A top Kuwaiti court has released on bail 44 people who had been convicted and imprisoned after protesting and calling for the country’s prime minister to resign in 2011—prosecutions that smacked of intimidation and retaliation for criticizing authorities. A detainee’s family member and a defense lawyer confirmed to Human Rights Watch that they had been released Sunday night.
The protesters had been sentenced to between one and nine years in prison.
During the 2011 demonstration, protesters reportedly entered Kuwait’s parliament building as hundreds of people demonstrated outside, calling for Prime Minister Sheikh Nasser al-Mohammad al-Sabah to step down over allegations that members of parliament had been paid bribes to support the government. The prime minister and his government ultimately resigned.

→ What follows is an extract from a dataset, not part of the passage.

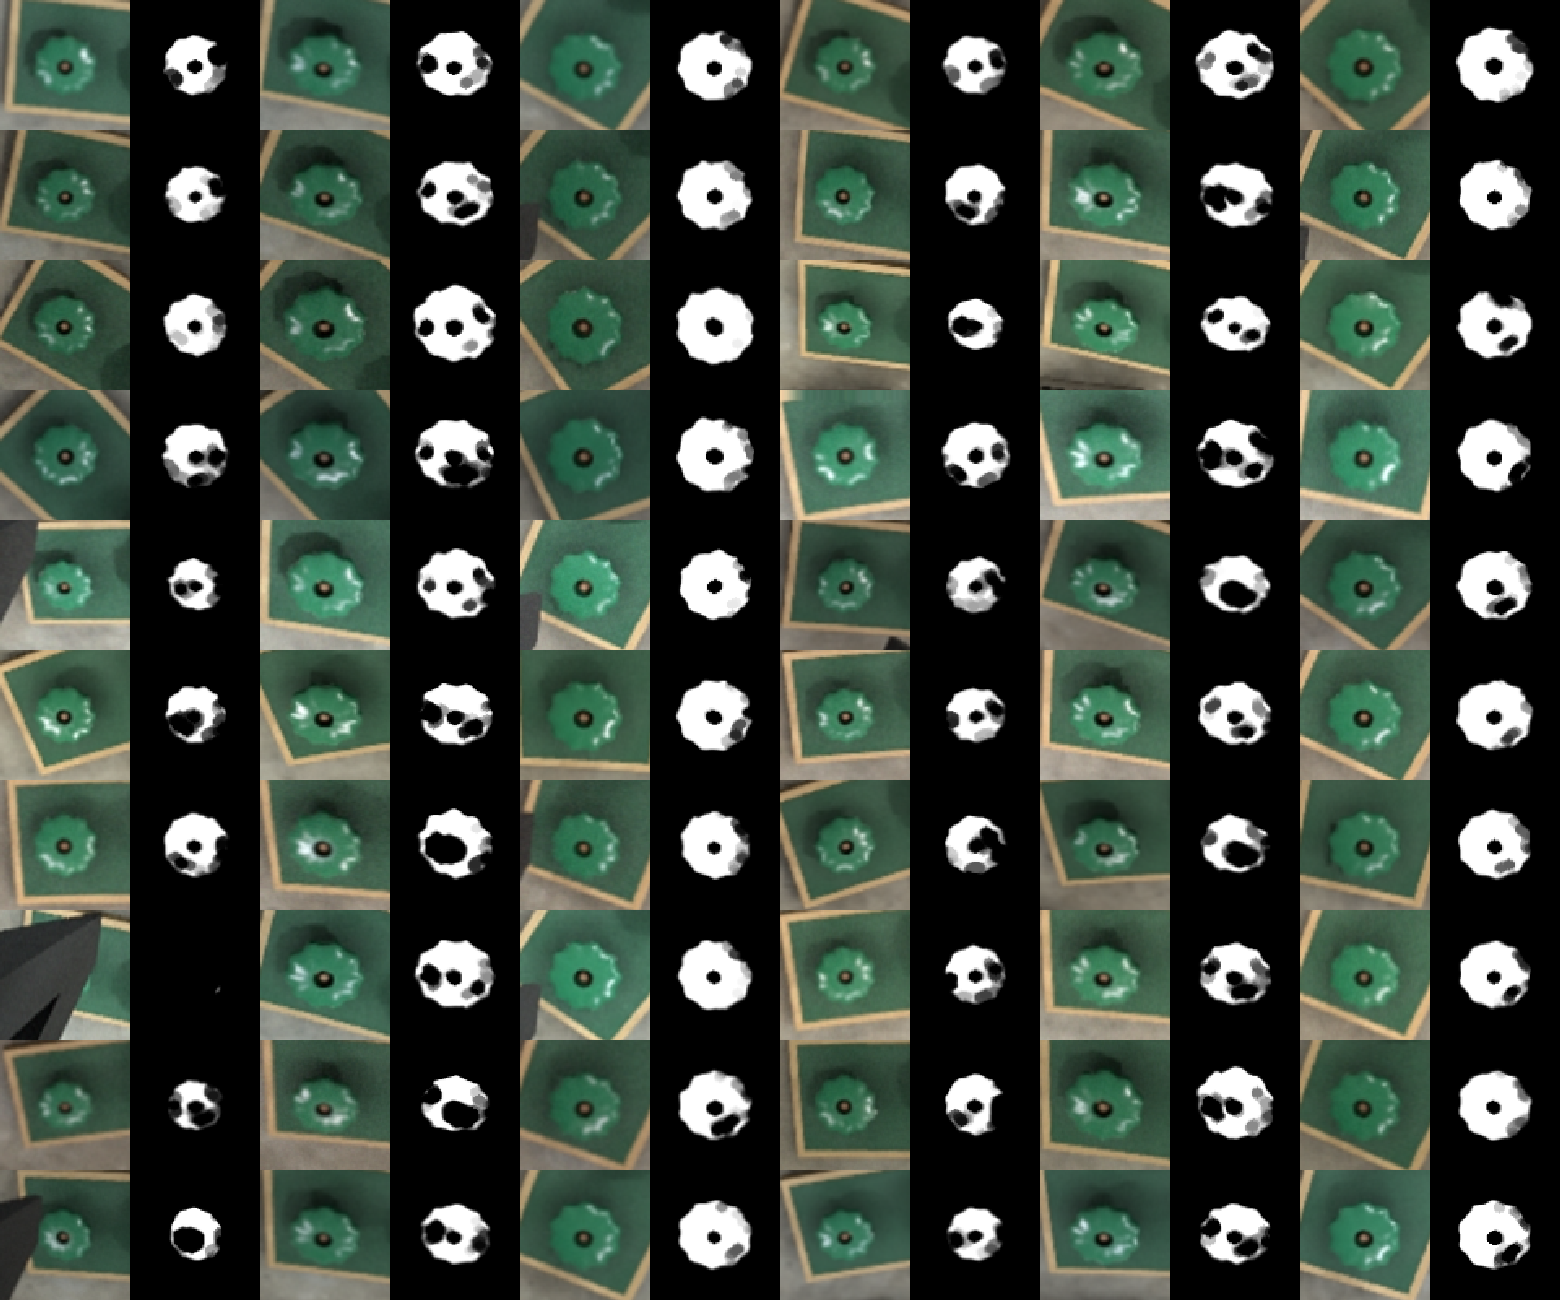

A court cleared the protesters of all charges in 2013, but prosecutors appealed to the Court of appeals, which found 67 people guilty in a mass conviction on November 27, 2017.
The vast majority of defendants received sentences for using force against police, but the court also found 65 people guilty of participating in an unlicensed public assembly or gathering, and 16 of crimes that appear to violate free speech rights, including insulting the emir and offending police. The court sentenced one defendant to an additional two years on charges of insulting the emir and offending police alone. Since their convictions, some of the detainees staged hunger strikes to protest their detention, and family members have held public protests outside of Kuwait’s parliament.
Kuwaiti authorities have long restricted the rights to freedom of assembly and expression. Parliament should repeal laws that criminalize peaceful assembly and expression.
The next court date in this case has been set for March 4, and Kuwait’s judiciary should take the opportunity to vacate any convictions that punished peaceful speech or assembly and demonstrate that there is room for the peaceful criticism of authorities in Kuwait.